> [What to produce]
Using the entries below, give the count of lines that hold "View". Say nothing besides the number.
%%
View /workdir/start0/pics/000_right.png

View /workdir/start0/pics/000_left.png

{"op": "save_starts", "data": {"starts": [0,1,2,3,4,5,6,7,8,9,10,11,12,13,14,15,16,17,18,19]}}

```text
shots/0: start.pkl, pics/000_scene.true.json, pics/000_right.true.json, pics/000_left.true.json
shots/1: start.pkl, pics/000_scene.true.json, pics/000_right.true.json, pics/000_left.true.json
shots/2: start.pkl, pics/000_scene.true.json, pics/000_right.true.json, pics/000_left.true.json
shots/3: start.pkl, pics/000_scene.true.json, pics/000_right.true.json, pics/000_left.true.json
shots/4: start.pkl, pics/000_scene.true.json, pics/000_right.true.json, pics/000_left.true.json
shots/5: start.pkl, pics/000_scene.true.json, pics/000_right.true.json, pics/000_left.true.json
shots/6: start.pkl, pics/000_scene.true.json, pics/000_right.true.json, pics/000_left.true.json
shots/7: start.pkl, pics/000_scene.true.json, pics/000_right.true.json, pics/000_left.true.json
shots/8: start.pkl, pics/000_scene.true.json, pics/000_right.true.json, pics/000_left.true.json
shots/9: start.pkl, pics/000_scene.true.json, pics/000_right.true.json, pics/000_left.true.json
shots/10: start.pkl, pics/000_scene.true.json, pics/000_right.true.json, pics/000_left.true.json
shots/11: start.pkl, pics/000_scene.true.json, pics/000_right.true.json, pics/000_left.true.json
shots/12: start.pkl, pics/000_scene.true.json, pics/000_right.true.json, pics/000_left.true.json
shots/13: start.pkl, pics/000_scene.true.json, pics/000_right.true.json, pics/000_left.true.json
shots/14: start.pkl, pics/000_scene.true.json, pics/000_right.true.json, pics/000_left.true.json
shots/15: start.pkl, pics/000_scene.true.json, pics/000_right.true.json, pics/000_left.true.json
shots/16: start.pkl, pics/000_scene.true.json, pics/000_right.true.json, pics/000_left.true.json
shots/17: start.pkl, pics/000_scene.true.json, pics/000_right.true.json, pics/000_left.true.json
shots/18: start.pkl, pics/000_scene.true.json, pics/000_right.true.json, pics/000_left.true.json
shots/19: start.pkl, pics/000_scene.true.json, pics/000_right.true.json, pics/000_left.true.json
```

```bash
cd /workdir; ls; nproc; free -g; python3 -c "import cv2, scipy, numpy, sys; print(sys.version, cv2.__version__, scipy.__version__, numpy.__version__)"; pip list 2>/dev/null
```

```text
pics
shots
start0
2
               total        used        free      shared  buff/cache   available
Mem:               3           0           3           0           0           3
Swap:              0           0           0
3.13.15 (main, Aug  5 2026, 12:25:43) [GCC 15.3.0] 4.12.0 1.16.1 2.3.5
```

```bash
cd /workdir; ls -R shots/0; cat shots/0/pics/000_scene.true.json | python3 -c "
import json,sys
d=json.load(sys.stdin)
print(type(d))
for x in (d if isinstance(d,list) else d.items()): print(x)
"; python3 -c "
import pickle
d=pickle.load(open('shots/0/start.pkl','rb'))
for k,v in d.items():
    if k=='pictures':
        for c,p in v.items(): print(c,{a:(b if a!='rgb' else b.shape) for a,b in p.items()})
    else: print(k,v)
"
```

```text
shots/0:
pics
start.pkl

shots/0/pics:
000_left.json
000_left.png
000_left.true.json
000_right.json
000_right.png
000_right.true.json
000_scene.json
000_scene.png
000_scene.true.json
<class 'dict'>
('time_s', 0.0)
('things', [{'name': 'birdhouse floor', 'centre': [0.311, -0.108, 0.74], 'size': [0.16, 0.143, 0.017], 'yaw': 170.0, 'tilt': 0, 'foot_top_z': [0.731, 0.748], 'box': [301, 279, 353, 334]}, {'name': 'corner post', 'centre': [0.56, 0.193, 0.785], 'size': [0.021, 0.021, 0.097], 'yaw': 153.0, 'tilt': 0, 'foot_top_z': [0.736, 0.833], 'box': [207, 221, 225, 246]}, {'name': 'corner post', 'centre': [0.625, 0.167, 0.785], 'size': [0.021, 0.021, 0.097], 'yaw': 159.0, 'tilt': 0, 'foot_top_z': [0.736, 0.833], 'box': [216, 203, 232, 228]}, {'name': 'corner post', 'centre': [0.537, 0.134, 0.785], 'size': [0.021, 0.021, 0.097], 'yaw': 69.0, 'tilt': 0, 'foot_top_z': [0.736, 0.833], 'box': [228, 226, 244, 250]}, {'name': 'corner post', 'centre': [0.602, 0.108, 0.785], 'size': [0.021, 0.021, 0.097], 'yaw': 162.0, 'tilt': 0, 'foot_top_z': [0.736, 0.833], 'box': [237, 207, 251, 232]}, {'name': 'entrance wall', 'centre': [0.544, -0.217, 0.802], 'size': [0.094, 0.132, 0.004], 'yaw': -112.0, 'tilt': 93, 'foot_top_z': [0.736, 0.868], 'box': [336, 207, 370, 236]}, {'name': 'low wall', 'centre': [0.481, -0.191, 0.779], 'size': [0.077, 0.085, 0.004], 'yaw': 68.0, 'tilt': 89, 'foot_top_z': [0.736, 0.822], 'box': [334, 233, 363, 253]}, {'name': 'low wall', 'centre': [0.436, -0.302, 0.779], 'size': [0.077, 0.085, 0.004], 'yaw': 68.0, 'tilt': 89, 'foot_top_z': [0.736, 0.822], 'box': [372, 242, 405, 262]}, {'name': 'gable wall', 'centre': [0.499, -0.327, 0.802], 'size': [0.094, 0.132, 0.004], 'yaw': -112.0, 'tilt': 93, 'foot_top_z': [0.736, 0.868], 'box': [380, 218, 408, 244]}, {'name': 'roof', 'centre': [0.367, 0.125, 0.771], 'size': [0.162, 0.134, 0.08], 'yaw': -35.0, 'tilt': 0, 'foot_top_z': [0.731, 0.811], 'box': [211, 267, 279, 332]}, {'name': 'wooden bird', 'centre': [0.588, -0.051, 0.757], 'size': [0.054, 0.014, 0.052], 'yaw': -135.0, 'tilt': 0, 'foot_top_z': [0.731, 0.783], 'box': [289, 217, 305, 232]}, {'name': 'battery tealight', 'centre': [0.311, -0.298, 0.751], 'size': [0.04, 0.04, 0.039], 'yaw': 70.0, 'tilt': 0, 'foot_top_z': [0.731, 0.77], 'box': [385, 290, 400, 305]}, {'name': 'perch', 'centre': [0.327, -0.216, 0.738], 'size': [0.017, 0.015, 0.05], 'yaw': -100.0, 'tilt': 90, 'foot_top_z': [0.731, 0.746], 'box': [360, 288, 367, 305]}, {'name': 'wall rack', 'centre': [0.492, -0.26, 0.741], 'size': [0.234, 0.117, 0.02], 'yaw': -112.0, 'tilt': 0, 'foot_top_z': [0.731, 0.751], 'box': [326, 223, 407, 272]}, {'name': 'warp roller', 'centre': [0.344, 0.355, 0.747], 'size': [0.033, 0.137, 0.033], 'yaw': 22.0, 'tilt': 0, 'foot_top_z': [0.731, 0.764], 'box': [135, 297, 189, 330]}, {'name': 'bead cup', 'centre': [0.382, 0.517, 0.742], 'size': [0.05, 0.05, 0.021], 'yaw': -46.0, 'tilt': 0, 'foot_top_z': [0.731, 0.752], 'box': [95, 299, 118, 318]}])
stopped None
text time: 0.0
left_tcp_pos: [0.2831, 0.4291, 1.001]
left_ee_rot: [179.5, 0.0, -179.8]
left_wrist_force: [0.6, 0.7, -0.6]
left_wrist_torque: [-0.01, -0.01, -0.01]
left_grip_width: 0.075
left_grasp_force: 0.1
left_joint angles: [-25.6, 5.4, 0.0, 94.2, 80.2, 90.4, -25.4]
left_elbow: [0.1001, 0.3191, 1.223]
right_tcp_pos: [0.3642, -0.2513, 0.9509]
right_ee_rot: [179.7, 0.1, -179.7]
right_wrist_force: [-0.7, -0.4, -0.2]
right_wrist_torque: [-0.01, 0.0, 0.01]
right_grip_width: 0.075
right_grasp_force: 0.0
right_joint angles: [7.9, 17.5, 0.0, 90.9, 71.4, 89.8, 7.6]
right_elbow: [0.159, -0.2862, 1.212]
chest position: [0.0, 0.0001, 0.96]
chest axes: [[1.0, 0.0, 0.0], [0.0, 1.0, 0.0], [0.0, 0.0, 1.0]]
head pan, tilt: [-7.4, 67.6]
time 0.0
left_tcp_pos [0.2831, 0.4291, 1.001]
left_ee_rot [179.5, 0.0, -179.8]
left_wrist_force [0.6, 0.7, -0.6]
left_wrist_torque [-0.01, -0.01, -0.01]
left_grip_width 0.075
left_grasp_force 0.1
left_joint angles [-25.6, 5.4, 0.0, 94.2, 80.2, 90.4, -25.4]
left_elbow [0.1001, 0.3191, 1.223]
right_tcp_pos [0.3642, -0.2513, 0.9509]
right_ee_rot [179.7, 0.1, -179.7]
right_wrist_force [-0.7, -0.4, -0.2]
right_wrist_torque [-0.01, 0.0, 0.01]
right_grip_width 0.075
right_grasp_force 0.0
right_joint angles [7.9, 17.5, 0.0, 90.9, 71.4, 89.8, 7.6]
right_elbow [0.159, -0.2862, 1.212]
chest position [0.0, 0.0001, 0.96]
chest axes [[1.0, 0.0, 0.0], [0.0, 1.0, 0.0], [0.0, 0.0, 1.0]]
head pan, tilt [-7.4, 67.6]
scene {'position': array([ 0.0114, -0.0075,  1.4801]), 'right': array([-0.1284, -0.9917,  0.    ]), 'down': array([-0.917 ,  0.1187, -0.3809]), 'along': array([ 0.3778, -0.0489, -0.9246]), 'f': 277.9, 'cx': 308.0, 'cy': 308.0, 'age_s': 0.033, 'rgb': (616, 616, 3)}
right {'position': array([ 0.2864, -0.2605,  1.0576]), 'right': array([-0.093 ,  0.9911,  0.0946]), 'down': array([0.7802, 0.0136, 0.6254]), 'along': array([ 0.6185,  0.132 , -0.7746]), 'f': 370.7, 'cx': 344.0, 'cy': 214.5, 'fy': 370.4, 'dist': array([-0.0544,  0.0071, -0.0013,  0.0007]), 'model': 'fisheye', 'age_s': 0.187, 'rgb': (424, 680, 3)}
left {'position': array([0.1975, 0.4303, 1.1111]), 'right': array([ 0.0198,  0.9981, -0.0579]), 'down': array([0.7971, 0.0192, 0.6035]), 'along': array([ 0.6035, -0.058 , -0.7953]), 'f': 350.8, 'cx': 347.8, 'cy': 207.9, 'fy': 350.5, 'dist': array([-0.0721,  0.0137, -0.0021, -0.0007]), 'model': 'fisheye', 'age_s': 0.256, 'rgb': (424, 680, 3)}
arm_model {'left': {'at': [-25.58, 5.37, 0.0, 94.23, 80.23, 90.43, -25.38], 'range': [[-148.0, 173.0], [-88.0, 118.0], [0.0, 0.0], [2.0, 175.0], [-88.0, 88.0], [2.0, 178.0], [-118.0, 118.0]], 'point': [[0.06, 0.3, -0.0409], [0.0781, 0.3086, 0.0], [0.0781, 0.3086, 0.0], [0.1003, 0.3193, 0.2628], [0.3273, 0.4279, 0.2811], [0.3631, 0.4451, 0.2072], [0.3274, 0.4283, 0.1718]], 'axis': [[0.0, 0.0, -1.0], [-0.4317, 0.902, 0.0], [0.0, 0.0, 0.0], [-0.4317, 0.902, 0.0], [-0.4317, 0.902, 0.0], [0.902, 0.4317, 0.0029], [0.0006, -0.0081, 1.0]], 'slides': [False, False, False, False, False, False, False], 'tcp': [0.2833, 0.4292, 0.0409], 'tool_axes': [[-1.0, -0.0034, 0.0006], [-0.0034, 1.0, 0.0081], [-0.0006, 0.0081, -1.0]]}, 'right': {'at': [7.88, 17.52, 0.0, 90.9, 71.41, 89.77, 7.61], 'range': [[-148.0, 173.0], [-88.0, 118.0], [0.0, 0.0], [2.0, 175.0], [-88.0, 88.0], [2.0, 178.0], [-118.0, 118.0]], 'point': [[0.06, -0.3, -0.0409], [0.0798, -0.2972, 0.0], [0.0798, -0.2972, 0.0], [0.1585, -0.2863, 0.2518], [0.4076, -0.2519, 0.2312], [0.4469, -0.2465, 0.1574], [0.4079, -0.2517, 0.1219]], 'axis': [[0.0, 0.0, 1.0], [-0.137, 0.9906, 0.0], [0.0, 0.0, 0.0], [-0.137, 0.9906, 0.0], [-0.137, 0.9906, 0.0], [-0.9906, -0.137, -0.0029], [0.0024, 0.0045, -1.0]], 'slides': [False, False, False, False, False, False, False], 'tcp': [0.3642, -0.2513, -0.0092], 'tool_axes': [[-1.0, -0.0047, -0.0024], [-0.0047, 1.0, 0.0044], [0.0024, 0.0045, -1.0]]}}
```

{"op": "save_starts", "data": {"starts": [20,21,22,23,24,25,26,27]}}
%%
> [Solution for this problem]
2